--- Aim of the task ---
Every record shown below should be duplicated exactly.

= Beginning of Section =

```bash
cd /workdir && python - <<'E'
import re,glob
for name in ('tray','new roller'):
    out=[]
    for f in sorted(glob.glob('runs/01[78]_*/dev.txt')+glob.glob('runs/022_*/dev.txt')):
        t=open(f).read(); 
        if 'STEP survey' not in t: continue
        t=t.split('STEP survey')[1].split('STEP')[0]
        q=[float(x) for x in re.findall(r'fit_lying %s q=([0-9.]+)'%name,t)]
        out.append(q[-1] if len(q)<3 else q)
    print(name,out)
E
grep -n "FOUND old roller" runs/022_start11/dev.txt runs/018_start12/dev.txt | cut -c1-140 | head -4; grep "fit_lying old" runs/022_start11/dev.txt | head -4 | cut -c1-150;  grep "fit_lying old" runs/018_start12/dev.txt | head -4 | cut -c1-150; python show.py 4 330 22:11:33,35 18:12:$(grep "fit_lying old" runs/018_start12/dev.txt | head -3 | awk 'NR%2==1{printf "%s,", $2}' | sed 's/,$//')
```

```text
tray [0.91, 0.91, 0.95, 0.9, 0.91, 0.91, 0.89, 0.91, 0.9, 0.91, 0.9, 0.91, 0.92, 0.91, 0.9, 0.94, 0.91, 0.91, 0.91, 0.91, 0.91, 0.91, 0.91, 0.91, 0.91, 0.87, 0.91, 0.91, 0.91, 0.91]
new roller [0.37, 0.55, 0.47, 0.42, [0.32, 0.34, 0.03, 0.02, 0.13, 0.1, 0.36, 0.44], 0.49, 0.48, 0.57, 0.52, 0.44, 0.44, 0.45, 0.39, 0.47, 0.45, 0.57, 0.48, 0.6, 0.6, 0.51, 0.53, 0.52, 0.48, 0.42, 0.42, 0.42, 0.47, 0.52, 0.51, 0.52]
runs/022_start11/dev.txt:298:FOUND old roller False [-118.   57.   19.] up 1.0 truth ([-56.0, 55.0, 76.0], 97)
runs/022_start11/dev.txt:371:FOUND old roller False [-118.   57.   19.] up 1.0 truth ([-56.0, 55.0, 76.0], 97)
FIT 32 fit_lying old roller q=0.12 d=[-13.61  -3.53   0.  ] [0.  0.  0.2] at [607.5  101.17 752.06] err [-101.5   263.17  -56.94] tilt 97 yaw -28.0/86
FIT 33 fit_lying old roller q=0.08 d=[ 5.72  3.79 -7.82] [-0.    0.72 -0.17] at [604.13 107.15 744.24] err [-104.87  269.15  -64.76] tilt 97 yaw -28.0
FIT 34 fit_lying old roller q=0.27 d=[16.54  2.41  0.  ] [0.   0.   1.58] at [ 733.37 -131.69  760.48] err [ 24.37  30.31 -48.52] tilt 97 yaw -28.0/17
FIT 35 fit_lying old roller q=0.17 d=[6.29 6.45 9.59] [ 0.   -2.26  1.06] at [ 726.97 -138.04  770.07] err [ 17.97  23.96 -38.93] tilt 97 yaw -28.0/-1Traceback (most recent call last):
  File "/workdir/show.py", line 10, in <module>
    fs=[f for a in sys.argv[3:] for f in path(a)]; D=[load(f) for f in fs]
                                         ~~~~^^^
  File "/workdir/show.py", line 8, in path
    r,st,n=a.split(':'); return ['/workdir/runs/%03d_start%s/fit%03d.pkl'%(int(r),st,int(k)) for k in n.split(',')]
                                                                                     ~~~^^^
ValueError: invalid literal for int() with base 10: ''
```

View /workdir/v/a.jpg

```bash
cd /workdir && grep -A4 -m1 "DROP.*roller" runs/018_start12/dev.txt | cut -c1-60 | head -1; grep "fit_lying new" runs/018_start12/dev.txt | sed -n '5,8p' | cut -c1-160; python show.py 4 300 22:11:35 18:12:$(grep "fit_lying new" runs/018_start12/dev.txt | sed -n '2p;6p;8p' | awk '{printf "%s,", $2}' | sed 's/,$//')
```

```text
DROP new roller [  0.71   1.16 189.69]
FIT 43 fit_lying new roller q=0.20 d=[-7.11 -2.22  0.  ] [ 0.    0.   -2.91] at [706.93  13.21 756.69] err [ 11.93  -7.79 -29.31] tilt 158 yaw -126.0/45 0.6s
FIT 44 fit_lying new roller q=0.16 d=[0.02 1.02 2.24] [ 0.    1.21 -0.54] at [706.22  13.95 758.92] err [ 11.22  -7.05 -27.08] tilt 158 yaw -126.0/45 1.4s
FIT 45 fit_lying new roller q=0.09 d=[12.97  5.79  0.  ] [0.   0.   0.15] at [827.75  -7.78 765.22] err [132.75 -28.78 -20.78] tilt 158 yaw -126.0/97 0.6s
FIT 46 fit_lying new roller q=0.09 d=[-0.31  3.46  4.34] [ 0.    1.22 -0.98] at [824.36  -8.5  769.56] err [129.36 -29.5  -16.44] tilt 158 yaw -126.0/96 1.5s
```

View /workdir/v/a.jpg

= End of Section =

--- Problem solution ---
```bash
cd /workdir && python - <<'E'
import re,glob
for name in ('tray','new roller'):
    out=[]
    for f in sorted(glob.glob('runs/01[78]_*/dev.txt')+glob.glob('runs/022_*/dev.txt')):
        t=open(f).read(); 
        if 'STEP survey' not in t: continue
        t=t.split('STEP survey')[1].split('STEP')[0]
        q=[float(x) for x in re.findall(r'fit_lying %s q=([0-9.]+)'%name,t)]
        out.append(q[-1] if len(q)<3 else q)
    print(name,out)
E
grep -n "FOUND old roller" runs/022_start11/dev.txt runs/018_start12/dev.txt | cut -c1-140 | head -4; grep "fit_lying old" runs/022_start11/dev.txt | head -4 | cut -c1-150;  grep "fit_lying old" runs/018_start12/dev.txt | head -4 | cut -c1-150; python show.py 4 330 22:11:33,35 18:12:$(grep "fit_lying old" runs/018_start12/dev.txt | head -3 | awk 'NR%2==1{printf "%s,", $2}' | sed 's/,$//')
```

```text
tray [0.91, 0.91, 0.95, 0.9, 0.91, 0.91, 0.89, 0.91, 0.9, 0.91, 0.9, 0.91, 0.92, 0.91, 0.9, 0.94, 0.91, 0.91, 0.91, 0.91, 0.91, 0.91, 0.91, 0.91, 0.91, 0.87, 0.91, 0.91, 0.91, 0.91]
new roller [0.37, 0.55, 0.47, 0.42, [0.32, 0.34, 0.03, 0.02, 0.13, 0.1, 0.36, 0.44], 0.49, 0.48, 0.57, 0.52, 0.44, 0.44, 0.45, 0.39, 0.47, 0.45, 0.57, 0.48, 0.6, 0.6, 0.51, 0.53, 0.52, 0.48, 0.42, 0.42, 0.42, 0.47, 0.52, 0.51, 0.52]
runs/022_start11/dev.txt:298:FOUND old roller False [-118.   57.   19.] up 1.0 truth ([-56.0, 55.0, 76.0], 97)
runs/022_start11/dev.txt:371:FOUND old roller False [-118.   57.   19.] up 1.0 truth ([-56.0, 55.0, 76.0], 97)
FIT 32 fit_lying old roller q=0.12 d=[-13.61  -3.53   0.  ] [0.  0.  0.2] at [607.5  101.17 752.06] err [-101.5   263.17  -56.94] tilt 97 yaw -28.0/86
FIT 33 fit_lying old roller q=0.08 d=[ 5.72  3.79 -7.82] [-0.    0.72 -0.17] at [604.13 107.15 744.24] err [-104.87  269.15  -64.76] tilt 97 yaw -28.0
FIT 34 fit_lying old roller q=0.27 d=[16.54  2.41  0.  ] [0.   0.   1.58] at [ 733.37 -131.69  760.48] err [ 24.37  30.31 -48.52] tilt 97 yaw -28.0/17
FIT 35 fit_lying old roller q=0.17 d=[6.29 6.45 9.59] [ 0.   -2.26  1.06] at [ 726.97 -138.04  770.07] err [ 17.97  23.96 -38.93] tilt 97 yaw -28.0/-1Traceback (most recent call last):
  File "/workdir/show.py", line 10, in <module>
    fs=[f for a in sys.argv[3:] for f in path(a)]; D=[load(f) for f in fs]
                                         ~~~~^^^
  File "/workdir/show.py", line 8, in path
    r,st,n=a.split(':'); return ['/workdir/runs/%03d_start%s/fit%03d.pkl'%(int(r),st,int(k)) for k in n.split(',')]
                                                                                     ~~~^^^
ValueError: invalid literal for int() with base 10: ''
```

View /workdir/v/a.jpg

```bash
cd /workdir && grep -A4 -m1 "DROP.*roller" runs/018_start12/dev.txt | cut -c1-60 | head -1; grep "fit_lying new" runs/018_start12/dev.txt | sed -n '5,8p' | cut -c1-160; python show.py 4 300 22:11:35 18:12:$(grep "fit_lying new" runs/018_start12/dev.txt | sed -n '2p;6p;8p' | awk '{printf "%s,", $2}' | sed 's/,$//')
```

```text
DROP new roller [  0.71   1.16 189.69]
FIT 43 fit_lying new roller q=0.20 d=[-7.11 -2.22  0.  ] [ 0.    0.   -2.91] at [706.93  13.21 756.69] err [ 11.93  -7.79 -29.31] tilt 158 yaw -126.0/45 0.6s
FIT 44 fit_lying new roller q=0.16 d=[0.02 1.02 2.24] [ 0.    1.21 -0.54] at [706.22  13.95 758.92] err [ 11.22  -7.05 -27.08] tilt 158 yaw -126.0/45 1.4s
FIT 45 fit_lying new roller q=0.09 d=[12.97  5.79  0.  ] [0.   0.   0.15] at [827.75  -7.78 765.22] err [132.75 -28.78 -20.78] tilt 158 yaw -126.0/97 0.6s
FIT 46 fit_lying new roller q=0.09 d=[-0.31  3.46  4.34] [ 0.    1.22 -0.98] at [824.36  -8.5  769.56] err [129.36 -29.5  -16.44] tilt 158 yaw -126.0/96 1.5s
```

View /workdir/v/a.jpg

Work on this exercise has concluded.